Journal of Clinical Oncology ◽

10.1200/jco.2012.30.15_suppl.e14103 ◽

2012 ◽

Vol 30 (15_suppl) ◽

pp. e14103-e14103

Author(s):

Wolfgang Eisterer ◽

Bjoern Jagdt ◽

Christa Haeusler ◽

Markus Krenn

Keyword(s):

Colorectal Cancer ◽

Colon Cancer ◽

Clinical Practice ◽

Adjuvant Therapy ◽

Metastatic Colorectal Cancer ◽

Treatment Duration ◽

Early Stage ◽

Routine Clinical Practice ◽

Line Therapy ◽

Early Stage Colon Cancer

e14103 Background: Capecitabine (Cap) is approved for adjuvant therapy in stage III colon cancer and for metastatic colorectal cancer (mCRC) in Austria. Methods: In this open-label, multicenter, single-arm non-interventional trial, Cap-based therapy in patients with early-stage colon cancer and mCRC was observed at 30 sites. Cap was prescribed at the physician’s discretion and according to drug labelling. 409 patients were included between 2008 and 2011. Safety of Cap in routine clinical practice was the primary study endpoint.

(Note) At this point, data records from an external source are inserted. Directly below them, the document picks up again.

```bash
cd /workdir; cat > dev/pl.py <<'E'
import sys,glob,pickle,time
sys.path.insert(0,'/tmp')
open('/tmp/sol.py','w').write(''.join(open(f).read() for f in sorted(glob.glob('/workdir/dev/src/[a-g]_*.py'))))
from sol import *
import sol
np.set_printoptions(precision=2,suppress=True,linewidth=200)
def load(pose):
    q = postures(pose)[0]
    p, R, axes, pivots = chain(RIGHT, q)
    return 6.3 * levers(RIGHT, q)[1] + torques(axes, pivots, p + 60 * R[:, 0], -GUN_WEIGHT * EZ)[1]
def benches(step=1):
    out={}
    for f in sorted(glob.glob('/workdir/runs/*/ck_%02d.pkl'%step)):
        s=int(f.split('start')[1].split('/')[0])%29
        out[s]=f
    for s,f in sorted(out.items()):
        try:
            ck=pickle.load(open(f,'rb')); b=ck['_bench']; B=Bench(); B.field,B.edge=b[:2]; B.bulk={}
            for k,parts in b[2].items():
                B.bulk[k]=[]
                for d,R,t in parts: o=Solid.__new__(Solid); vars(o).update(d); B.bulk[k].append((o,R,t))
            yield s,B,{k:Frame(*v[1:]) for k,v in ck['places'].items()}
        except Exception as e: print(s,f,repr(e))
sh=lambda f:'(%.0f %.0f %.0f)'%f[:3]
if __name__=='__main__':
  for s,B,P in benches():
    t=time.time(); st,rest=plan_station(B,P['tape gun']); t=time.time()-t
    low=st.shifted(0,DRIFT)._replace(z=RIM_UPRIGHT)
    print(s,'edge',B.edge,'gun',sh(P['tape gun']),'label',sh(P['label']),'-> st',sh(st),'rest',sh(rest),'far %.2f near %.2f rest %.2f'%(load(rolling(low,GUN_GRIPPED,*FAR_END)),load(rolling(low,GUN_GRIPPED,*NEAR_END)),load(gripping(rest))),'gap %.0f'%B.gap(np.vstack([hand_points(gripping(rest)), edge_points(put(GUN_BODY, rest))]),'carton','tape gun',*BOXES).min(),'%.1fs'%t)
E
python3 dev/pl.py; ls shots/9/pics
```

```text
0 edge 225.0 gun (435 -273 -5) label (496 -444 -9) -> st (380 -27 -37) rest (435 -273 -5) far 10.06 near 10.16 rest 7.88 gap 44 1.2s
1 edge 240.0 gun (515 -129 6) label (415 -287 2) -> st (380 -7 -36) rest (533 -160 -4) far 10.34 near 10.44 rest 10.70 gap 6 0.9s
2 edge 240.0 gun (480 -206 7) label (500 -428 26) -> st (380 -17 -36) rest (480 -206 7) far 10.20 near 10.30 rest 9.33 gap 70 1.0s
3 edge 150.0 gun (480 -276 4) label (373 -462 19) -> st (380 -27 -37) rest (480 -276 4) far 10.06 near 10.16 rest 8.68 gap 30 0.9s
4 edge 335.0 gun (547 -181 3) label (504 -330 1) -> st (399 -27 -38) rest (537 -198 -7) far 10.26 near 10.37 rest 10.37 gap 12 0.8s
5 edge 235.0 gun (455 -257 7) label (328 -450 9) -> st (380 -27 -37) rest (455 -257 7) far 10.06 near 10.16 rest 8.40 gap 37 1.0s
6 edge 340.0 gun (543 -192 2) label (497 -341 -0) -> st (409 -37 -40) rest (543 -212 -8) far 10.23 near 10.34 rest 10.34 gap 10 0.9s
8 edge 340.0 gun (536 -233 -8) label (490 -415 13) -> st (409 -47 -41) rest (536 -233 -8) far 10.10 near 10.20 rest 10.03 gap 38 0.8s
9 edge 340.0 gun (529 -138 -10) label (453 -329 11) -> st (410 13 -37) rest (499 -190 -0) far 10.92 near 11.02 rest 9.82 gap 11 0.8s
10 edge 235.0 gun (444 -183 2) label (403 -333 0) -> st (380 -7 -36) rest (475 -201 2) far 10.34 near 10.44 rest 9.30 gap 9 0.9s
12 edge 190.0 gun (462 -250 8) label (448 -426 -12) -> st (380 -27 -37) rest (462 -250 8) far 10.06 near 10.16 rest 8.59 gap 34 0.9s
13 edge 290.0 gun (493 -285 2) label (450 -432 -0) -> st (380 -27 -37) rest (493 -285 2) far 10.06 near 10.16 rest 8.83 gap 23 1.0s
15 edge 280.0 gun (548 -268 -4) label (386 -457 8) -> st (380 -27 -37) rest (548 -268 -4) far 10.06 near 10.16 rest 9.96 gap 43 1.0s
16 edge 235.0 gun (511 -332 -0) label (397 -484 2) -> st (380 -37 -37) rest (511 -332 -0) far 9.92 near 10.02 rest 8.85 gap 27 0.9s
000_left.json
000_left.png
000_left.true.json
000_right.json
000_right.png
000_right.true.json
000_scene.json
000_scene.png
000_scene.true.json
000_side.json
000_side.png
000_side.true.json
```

All adverse events (AEs) were documented in an online CRF by participating investigators. Progression-free survival (PFS), defined as the time from study entry until tumour progression or death, and treatment duration were also assessed. Results: Most of the 409 patients were ≥65 years old (72.6%; n=297). 249 (60.9%) patients were male and 160 (39.1%) were female. 221 (54.0%) patients received Cap as adjuvant therapy; 111 (50.2%) of these received Cap alone, and 110 (49.8%) were treated with Cap plus oxaliplatin. 188 (46.0%) patients were treated for mCRC; 105 (55.9%) received first-line therapy, 48 (25.5%) second-line therapy and 35 (18.6%) third-line or later lines of therapy with different Cap-containing regimens. 163 mCRC patients were eligible for PFS evaluation. The median PFS was 8.1 (range 1.0–28.5) months. Patients who received Cap-based therapy for at least 8 cycles (n=97) had a profound increase in PFS to 9.4 months. The longest treatment duration with Cap was 47 cycles. The median duration of treatment for all patients was 8 cycles (range 1–47) at a median daily dose of 1944 mg/m2 (range 833–3055 mg/m²) for Cap alone and 1862 mg/m2 (range 1111–4166 mg/m²) as part of a combination regimen. The most common grade 3/4 AEs included diarrhoea (2.2%), hand-foot syndrome (2.0%), nausea (0.7%), neuropathy (0.7%), and leukopenia (0.2%). Conclusions: Cap therapy is well tolerated in routine clinical practice. The median number of 8 cycles correlates well with the suggested treatment duration. AEs included only known and previously documented safety reactions. Prolonged treatment with Cap in patients with mCRC leads to a meaningful increase in PFS.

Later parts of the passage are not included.